My next destination turned out to be the beautiful world heritage site of Hoi An, where I spent three days relaxing, coming to terms with what had happened down the coast and getting myself a couple of suites as this was the capital tailoring spot in Vietnam. I got quite sick again for a few days, but in the beautiful surroundings I found myself in, I didn’t care. I met some really nice people there and enjoyed the best meal ever in a restaurant called Mango Rooms. The food in Vietnam to be honest never really blew me away. I much preferred Thai and Cambodian cuisine. But I really felt that I had at last found an untouched part of Vietnam not destroyed by the concrete jungle syndrome affecting most other towns in the country. As a world heritage site they aren’t allowed.

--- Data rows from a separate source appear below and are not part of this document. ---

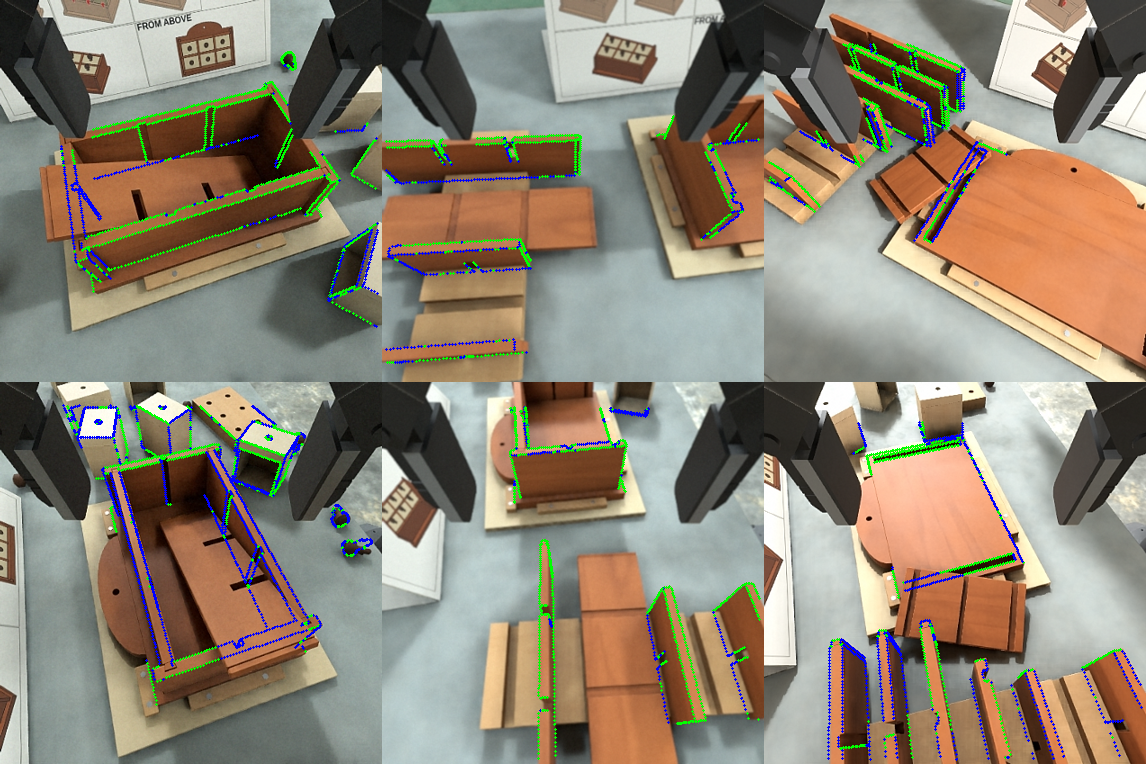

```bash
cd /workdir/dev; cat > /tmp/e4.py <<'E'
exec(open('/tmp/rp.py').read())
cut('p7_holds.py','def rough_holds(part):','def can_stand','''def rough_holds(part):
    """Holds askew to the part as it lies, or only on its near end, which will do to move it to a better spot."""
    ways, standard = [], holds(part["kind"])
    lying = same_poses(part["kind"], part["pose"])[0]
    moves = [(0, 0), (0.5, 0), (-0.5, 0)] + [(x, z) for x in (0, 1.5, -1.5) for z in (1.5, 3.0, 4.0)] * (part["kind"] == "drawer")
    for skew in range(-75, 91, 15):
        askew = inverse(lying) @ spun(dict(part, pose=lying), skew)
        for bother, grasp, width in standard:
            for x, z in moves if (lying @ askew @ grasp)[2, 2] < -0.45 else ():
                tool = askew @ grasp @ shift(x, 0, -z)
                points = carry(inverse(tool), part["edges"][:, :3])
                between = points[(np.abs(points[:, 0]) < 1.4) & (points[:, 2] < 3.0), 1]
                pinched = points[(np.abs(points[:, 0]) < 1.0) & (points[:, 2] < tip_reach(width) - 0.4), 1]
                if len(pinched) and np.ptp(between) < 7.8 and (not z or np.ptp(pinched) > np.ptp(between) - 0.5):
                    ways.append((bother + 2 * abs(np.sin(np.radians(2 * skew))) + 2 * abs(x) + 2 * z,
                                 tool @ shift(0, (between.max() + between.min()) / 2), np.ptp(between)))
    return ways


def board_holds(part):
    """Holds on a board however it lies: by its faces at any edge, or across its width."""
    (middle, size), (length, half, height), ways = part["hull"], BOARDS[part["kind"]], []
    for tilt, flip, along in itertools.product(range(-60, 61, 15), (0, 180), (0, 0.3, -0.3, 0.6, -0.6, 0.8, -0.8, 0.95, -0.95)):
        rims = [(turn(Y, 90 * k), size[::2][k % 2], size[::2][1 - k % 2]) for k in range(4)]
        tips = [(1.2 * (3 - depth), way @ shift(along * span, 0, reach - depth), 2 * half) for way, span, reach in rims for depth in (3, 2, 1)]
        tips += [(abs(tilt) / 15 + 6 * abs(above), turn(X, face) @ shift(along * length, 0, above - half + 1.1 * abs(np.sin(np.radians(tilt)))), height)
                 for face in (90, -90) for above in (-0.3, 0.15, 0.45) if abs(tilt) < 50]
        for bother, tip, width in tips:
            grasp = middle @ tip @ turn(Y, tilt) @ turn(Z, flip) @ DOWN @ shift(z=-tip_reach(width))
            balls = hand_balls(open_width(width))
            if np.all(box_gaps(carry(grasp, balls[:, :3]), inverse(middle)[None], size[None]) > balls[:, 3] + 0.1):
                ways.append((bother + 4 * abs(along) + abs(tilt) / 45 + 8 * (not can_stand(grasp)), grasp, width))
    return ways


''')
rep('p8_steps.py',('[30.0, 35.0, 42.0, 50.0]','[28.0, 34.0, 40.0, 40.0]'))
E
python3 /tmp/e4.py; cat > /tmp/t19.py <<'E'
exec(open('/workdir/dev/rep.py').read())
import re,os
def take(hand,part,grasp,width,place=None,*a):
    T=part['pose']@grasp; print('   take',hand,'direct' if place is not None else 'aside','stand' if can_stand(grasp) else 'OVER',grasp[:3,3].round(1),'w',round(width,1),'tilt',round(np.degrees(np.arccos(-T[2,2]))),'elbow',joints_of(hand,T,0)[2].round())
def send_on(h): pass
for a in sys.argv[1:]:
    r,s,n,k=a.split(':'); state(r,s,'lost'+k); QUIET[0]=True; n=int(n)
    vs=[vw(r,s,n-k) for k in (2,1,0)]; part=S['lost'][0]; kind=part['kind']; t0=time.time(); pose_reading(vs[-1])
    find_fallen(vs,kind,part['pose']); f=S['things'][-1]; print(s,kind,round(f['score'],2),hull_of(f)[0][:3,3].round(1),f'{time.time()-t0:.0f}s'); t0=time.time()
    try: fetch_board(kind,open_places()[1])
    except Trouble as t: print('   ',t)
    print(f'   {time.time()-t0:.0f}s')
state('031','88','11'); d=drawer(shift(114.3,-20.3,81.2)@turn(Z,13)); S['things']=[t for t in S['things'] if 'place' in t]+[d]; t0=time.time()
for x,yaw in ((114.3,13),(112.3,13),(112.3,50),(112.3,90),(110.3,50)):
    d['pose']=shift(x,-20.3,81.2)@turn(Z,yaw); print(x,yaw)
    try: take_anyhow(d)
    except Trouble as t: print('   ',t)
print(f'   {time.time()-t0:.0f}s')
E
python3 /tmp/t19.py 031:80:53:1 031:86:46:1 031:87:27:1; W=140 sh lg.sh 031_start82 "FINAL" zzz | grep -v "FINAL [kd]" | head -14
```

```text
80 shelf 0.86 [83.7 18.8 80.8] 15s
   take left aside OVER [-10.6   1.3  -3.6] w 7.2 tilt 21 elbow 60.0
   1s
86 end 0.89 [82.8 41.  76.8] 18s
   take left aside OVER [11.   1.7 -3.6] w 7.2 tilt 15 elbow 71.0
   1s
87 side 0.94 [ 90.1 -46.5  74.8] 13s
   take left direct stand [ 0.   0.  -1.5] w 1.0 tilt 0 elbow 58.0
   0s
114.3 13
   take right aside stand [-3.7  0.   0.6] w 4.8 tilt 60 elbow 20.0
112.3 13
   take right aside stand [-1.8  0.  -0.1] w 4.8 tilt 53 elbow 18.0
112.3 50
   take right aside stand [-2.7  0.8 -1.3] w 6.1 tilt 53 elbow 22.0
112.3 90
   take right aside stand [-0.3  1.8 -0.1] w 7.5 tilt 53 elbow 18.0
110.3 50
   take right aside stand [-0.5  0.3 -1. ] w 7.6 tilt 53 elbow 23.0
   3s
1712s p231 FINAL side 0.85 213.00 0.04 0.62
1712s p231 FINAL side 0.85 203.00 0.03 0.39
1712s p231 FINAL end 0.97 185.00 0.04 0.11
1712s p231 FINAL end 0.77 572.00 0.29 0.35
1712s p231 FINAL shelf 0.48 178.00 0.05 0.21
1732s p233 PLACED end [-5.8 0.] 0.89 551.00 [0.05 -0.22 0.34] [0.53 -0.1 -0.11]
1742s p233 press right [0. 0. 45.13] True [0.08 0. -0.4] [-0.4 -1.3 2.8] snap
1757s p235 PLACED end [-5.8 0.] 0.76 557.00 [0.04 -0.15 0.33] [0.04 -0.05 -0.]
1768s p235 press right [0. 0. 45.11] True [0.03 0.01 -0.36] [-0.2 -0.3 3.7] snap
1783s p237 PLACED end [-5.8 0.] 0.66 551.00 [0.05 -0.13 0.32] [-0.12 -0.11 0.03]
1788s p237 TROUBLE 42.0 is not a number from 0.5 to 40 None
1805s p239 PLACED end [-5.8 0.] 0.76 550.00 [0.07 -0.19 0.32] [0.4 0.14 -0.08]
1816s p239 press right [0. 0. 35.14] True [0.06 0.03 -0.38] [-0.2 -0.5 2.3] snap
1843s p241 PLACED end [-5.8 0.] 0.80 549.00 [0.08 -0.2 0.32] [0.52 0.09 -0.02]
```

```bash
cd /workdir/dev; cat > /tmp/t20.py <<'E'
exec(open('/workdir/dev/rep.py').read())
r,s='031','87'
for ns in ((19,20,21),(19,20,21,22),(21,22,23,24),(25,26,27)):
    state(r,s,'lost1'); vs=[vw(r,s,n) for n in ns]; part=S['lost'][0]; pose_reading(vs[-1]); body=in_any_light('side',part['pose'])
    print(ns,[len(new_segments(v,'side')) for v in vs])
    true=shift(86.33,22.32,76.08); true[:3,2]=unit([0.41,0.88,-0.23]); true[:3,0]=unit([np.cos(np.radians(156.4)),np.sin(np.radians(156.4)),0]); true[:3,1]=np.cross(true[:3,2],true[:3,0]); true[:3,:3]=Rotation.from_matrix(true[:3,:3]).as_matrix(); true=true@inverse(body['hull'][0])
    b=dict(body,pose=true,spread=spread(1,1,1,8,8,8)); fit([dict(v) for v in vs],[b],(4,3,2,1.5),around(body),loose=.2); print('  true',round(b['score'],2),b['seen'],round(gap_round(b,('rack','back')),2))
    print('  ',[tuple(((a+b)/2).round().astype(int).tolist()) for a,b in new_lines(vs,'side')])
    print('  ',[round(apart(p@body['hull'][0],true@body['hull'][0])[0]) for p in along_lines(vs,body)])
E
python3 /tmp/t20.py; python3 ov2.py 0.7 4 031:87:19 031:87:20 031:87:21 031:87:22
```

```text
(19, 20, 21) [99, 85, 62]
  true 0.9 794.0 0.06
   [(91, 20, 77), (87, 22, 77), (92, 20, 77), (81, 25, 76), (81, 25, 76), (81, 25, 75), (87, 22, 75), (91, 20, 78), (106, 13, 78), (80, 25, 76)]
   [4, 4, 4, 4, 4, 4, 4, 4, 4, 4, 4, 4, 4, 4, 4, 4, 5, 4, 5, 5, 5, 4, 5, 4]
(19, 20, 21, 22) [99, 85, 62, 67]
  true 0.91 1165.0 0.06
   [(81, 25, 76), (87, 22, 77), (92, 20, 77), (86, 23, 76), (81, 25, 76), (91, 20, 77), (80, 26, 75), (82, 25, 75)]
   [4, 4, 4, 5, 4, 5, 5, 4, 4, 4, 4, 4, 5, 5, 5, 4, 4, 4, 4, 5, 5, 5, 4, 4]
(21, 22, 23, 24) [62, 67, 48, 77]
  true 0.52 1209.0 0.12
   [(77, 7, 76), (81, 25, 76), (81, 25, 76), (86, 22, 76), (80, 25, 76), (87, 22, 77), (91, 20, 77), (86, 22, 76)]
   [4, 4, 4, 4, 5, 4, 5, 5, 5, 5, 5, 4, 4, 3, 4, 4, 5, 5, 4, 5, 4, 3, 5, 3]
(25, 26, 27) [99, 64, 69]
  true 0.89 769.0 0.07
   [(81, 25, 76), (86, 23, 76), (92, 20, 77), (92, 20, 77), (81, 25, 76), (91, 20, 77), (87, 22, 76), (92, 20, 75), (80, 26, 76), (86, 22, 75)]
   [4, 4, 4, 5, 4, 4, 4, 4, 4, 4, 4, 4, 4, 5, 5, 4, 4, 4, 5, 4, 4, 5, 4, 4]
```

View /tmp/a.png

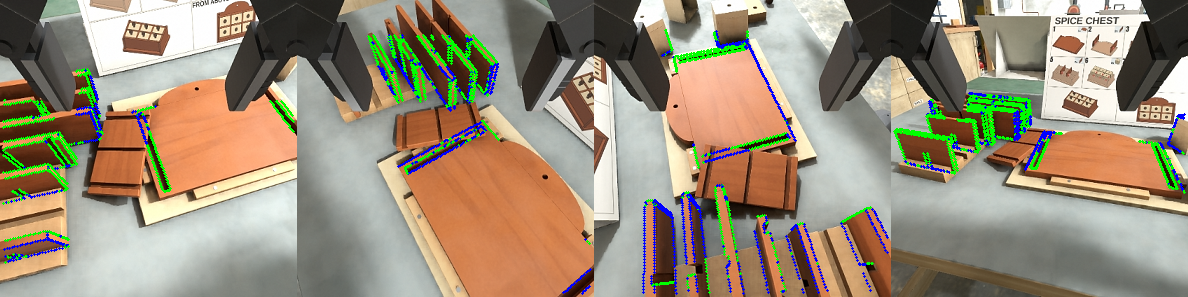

I then moved on to the capital Hanoi, via the town of Hue which just didn’t do anything for me. Hanoi is a quieter version of Saigon and had quite a pleasant feel to it. I stayed in the main backpackers hostel there called Hanoi Backpackers hostel which offered excellent accommodation and access to dozens of other travellers like me. They also provide trips to Halong Bay the most famous natural landmark in Vietnam and one of the main reasons I visited Vietnam. I was expecting to go on something a little more reserved given the nature of the Bay but I was delighted to take part on a booze cruise as such. I met many people and had a great time. The first night was spent on a beautiful boat and the second on an idyllic deserted island in very basic huts. It was an experience sleeping in a building with no walls and only a mosquito net being the only form of defence against the outside world. We went swimming at night and enjoyed the phosphorescence illuminating from the algae in the water. Definitely something I will never forget!

When I returned from a great trip, I was delighted just to chill out around the city. Unbelievably, when I returned to the hostel, I introduced myself to a group of South African travellers. We compared travel routes, and to my disbelief they had heard about my scam story. I was already becoming a backpacker legend and had a great night with those lads, a Kerry man and an exhausted English girl just arrived from a 3 month trip in India. Crowds gathered around as I re-lived my travel scam story and finished with the award as ‘Eoin McGuigan - The Black Jack Legend’. So its time to move on, leave the past where it belongs and look forward to many more interesting travel stories, hopefully not just as expensive. My next port of call will be Laos. Don’t know what to expect but I spend a week there, I’ll let you know how I get on there in good time.